Enwo Oby Otu, Ibrahim Dina, Boughton Matthew, Coyle-Gilchrist Ian
Norwich Medical School, University of East Anglia, Norwich, UK
Neurology, Norfolk and Norwich University Hospital, Norwich, UK.
BMJ Case Rep. 2023 Jan 30;16(1):e252636. doi: 10.1136/bcr-2022-252636.
The varicella zoster virus (VZV) is a ubiquitous, neurotropic pathogen capable of reactivation from sensory ganglion cells to cause dermatomal herpes zoster infection, alongside a range of pathologies within the central nervous system.
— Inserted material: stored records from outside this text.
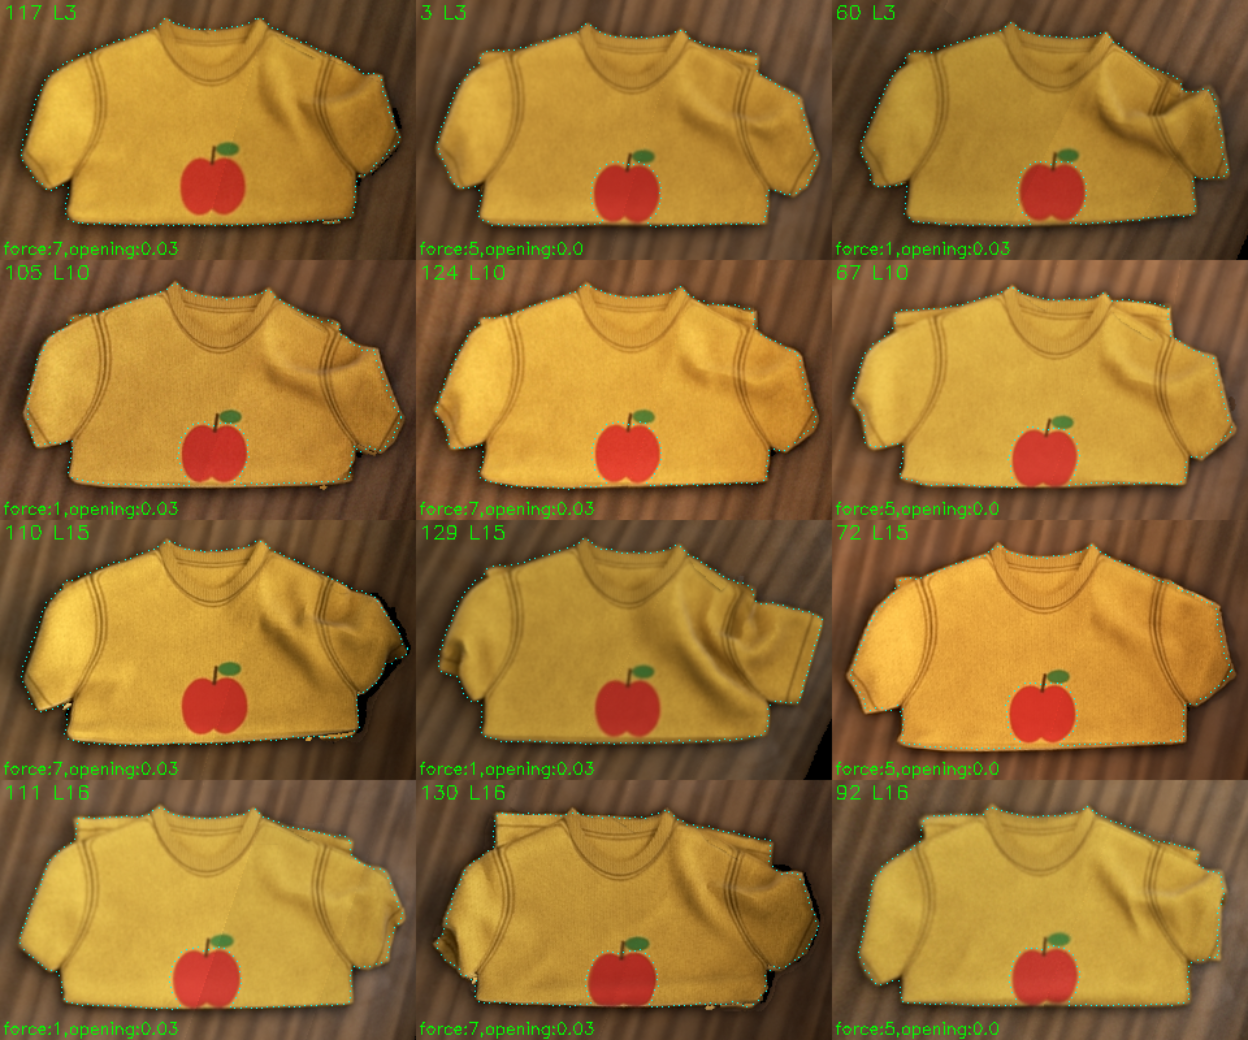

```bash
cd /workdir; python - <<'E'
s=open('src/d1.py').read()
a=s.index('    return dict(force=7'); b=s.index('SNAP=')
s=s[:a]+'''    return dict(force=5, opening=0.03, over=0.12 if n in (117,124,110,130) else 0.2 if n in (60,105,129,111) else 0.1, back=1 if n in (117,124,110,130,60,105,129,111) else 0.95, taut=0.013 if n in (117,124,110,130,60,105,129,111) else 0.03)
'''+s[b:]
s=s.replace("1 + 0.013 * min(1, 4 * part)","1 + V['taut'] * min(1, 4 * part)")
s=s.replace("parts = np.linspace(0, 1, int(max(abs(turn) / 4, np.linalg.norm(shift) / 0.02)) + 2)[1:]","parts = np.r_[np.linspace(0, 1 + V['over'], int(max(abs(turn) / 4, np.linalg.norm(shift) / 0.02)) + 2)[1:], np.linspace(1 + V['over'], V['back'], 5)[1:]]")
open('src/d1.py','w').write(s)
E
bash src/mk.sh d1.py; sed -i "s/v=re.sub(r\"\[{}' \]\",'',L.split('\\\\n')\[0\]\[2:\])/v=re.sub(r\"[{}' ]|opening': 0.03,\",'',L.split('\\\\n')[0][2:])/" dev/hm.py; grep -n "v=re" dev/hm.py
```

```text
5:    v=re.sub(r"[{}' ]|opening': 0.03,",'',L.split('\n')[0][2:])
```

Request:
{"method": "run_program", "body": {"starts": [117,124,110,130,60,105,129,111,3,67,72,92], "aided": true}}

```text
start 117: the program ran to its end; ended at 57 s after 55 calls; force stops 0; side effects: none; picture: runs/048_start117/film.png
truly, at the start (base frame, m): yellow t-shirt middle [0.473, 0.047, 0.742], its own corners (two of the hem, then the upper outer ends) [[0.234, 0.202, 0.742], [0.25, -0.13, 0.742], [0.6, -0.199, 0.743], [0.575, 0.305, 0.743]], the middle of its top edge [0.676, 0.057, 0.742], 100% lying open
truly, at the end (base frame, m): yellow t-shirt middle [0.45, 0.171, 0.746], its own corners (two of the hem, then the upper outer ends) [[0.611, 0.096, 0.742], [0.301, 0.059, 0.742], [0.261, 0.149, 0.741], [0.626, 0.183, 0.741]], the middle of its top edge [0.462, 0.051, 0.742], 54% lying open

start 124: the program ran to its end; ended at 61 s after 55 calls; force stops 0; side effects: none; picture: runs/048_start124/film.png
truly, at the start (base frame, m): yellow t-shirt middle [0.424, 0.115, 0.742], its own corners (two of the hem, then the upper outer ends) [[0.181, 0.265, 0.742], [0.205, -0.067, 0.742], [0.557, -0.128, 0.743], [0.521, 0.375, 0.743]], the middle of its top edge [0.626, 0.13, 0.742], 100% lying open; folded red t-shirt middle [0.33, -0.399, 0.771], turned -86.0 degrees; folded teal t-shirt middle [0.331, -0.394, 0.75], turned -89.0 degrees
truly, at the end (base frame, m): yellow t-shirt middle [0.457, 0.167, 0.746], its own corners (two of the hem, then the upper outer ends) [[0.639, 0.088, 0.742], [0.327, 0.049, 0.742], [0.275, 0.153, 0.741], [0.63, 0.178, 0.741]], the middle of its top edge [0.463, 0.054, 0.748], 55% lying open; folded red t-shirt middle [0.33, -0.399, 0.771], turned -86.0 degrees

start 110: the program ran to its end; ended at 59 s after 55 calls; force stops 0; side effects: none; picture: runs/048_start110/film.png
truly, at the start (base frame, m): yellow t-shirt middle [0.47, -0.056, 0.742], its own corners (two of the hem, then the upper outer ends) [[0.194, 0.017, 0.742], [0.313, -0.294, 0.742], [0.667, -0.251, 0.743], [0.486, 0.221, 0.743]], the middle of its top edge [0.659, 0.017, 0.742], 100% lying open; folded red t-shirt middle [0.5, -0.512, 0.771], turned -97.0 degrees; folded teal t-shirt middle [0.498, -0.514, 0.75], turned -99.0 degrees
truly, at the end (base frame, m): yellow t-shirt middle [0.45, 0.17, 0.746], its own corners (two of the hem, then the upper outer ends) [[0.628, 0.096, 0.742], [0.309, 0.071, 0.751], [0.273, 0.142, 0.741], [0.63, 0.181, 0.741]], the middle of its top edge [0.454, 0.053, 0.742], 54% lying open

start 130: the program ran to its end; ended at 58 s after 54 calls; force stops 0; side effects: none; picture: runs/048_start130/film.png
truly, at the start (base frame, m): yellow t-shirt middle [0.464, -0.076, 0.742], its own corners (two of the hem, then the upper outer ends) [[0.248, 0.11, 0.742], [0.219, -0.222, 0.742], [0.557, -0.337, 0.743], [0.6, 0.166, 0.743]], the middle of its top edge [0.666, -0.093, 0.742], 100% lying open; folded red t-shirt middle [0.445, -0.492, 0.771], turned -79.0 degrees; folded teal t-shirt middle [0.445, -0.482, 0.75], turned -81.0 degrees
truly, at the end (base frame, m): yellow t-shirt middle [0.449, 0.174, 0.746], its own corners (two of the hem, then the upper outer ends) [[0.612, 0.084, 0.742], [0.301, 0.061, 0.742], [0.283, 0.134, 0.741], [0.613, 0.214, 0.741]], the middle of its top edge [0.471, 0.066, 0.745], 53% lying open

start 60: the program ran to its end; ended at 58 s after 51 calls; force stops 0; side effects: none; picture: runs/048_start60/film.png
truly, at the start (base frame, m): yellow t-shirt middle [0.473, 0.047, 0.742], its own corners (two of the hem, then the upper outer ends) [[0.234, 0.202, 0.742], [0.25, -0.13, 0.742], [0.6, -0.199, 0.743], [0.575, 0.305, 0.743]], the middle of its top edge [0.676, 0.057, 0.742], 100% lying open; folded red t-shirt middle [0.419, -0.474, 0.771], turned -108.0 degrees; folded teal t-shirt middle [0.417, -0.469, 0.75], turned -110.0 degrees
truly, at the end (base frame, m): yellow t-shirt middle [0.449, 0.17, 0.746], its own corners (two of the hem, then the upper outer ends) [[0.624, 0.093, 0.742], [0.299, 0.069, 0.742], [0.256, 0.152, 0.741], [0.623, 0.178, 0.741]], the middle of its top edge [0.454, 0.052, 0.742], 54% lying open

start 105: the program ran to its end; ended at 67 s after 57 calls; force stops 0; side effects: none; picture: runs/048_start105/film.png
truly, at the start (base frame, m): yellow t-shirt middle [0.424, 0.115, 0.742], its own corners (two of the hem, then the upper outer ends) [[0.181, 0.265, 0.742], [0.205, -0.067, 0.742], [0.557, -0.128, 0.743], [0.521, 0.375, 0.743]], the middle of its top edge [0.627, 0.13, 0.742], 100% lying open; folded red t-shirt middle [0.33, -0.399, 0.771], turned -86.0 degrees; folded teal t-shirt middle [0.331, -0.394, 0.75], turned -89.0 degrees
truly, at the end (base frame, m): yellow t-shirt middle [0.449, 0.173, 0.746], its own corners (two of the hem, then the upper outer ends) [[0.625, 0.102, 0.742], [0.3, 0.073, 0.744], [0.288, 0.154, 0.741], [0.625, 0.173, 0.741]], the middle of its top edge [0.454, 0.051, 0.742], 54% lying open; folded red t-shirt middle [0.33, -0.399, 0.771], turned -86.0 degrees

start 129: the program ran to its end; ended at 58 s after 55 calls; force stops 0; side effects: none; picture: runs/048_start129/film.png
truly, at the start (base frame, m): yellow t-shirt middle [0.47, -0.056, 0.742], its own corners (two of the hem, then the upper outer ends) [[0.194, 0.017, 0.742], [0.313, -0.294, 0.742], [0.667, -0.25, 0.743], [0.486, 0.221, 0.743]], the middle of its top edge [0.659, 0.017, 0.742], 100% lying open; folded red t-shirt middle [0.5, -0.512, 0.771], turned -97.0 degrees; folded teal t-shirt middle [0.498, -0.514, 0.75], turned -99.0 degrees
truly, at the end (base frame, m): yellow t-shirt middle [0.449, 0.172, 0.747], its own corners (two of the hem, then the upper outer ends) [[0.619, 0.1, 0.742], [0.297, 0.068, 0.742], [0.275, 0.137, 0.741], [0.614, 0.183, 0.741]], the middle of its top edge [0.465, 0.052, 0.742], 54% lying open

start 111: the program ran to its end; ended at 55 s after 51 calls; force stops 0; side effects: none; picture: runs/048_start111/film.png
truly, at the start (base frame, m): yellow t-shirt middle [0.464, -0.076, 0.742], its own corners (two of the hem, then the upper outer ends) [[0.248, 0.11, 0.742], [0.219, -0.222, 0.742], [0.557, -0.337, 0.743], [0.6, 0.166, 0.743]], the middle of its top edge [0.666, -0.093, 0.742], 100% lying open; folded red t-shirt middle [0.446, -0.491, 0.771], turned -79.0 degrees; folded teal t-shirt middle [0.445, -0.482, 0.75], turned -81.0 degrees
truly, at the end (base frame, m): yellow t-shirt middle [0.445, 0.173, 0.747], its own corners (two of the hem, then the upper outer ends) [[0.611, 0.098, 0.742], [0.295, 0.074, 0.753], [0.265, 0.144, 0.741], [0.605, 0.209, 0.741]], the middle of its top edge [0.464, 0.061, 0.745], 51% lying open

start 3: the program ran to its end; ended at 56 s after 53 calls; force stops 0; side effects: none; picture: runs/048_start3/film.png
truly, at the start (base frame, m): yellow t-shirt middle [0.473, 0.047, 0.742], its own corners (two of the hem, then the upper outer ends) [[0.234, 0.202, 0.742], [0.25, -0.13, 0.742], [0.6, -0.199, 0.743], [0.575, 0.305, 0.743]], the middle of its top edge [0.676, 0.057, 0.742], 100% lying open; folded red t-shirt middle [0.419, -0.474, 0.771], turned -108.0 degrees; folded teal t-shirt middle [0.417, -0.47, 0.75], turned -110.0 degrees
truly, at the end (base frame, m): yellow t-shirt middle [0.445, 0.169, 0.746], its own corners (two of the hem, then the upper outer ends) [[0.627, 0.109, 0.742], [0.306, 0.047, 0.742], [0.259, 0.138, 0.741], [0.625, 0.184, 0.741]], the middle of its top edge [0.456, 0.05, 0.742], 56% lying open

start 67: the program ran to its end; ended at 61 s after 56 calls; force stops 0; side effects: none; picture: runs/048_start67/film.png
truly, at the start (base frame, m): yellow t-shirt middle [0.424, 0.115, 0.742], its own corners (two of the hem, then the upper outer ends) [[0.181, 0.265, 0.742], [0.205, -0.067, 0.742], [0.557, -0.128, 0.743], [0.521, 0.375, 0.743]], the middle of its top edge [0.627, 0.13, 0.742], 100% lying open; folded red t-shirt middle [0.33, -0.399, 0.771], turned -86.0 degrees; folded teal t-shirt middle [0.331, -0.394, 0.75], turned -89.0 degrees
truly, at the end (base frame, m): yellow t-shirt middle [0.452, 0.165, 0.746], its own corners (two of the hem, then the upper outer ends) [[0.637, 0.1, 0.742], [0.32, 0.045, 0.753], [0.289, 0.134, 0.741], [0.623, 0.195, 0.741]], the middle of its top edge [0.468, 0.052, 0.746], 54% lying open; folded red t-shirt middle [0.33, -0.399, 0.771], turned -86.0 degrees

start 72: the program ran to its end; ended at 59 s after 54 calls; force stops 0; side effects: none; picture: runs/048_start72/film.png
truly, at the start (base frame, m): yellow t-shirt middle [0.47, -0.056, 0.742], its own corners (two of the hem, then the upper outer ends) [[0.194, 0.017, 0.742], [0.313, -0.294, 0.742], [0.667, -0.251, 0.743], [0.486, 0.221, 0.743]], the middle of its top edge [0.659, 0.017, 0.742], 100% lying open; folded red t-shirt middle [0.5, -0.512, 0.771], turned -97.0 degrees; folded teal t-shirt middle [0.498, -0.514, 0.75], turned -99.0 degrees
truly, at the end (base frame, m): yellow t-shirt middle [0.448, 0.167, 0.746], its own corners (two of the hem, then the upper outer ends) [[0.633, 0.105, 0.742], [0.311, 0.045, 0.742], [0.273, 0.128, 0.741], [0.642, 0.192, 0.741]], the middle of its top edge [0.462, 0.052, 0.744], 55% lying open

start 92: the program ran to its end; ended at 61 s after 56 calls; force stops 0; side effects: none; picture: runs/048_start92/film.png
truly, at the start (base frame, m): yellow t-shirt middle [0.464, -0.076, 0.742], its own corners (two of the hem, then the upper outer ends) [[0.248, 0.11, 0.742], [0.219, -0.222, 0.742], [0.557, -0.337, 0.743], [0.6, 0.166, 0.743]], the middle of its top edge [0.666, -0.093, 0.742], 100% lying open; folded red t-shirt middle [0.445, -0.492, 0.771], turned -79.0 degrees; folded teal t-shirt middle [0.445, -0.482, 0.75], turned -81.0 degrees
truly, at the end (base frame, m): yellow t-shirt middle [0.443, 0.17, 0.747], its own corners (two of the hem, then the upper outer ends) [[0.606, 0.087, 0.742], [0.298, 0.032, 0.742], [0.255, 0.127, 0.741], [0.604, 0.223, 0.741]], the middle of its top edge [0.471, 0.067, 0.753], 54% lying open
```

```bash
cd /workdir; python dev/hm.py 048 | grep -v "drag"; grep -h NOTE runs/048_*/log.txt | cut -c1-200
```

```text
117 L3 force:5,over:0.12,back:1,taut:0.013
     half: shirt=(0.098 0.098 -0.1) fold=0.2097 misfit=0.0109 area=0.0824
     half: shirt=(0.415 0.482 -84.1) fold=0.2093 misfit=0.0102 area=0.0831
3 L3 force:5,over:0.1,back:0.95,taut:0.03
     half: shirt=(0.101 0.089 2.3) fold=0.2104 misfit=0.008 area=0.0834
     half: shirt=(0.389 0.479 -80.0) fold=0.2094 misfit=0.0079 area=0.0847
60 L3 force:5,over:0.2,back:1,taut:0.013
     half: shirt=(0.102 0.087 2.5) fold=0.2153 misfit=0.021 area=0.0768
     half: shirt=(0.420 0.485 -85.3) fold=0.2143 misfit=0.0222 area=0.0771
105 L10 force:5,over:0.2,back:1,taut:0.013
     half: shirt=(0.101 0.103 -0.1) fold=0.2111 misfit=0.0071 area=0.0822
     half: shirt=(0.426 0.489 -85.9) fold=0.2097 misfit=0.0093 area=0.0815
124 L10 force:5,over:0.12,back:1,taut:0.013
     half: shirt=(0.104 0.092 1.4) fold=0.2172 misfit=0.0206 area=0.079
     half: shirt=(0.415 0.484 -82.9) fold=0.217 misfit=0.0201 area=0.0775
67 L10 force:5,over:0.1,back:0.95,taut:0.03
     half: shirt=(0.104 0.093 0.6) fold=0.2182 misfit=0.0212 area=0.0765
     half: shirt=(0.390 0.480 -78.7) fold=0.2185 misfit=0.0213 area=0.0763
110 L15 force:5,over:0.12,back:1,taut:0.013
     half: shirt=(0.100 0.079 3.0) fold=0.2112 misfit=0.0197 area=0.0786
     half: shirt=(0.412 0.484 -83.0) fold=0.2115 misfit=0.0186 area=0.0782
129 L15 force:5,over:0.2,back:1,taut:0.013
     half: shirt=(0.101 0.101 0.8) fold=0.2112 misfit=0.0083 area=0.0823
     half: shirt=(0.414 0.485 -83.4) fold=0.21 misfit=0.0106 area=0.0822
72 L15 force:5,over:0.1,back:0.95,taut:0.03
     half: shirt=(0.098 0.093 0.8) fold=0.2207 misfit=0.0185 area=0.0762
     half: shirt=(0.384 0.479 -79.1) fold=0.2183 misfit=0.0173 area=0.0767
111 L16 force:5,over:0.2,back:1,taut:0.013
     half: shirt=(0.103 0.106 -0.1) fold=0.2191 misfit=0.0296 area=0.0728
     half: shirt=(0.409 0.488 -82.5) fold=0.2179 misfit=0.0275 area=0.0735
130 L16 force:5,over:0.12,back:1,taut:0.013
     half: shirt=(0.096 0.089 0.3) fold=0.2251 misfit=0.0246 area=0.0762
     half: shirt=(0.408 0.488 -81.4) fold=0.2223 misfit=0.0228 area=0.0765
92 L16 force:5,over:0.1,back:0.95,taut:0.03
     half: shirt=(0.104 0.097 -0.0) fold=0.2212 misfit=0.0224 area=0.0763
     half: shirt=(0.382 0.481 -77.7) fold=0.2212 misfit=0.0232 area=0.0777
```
The presence of VZV cerebellitis without skin manifestations, however, is exceedingly rare in immunocompetent adults.We report a case of VZV cerebellitis in an immunocompetent woman in her 70s, in the absence of a rash. The patient presented with a 2-week history of progressive gait ataxia, headache and mild confusion. Serological tests and neuroimaging were unremarkable. Diagnosis was confirmed through cerebrospinal fluid (CSF) analysis which revealed lymphocytosis and the presence of VZV DNA on PCR analysis. The patient showed symptomatic improvement following empirical acyclovir treatment, corroborated by favourable CSF analysis 10 days post-treatment initiation.Infective aetiology, including VZV, should be considered in patients presenting with acute cerebellar ataxia, even in immunocompetent adults with an absence of dermatological signs.
水痘带状疱疹病毒(VZV)是一种普遍存在的嗜神经病原体,能够从感觉神经节细胞重新激活,导致皮节带状疱疹感染,同时还会引发一系列中枢神经系统病变。然而,在免疫功能正常的成年人中,无皮肤表现的VZV小脑炎极为罕见。我们报告一例70多岁免疫功能正常的女性发生VZV小脑炎且无皮疹的病例。该患者有2周进行性步态共济失调、头痛和轻度意识模糊的病史。血清学检查和神经影像学检查均无异常。通过脑脊液(CSF)分析确诊,该分析显示淋巴细胞增多,且PCR分析发现VZV DNA。经验性使用阿昔洛韦治疗后患者症状改善,治疗开始10天后CSF分析结果良好证实了这一点。对于出现急性小脑共济失调的患者,即使是没有皮肤病学体征的免疫功能正常的成年人,也应考虑包括VZV在内的感染性病因。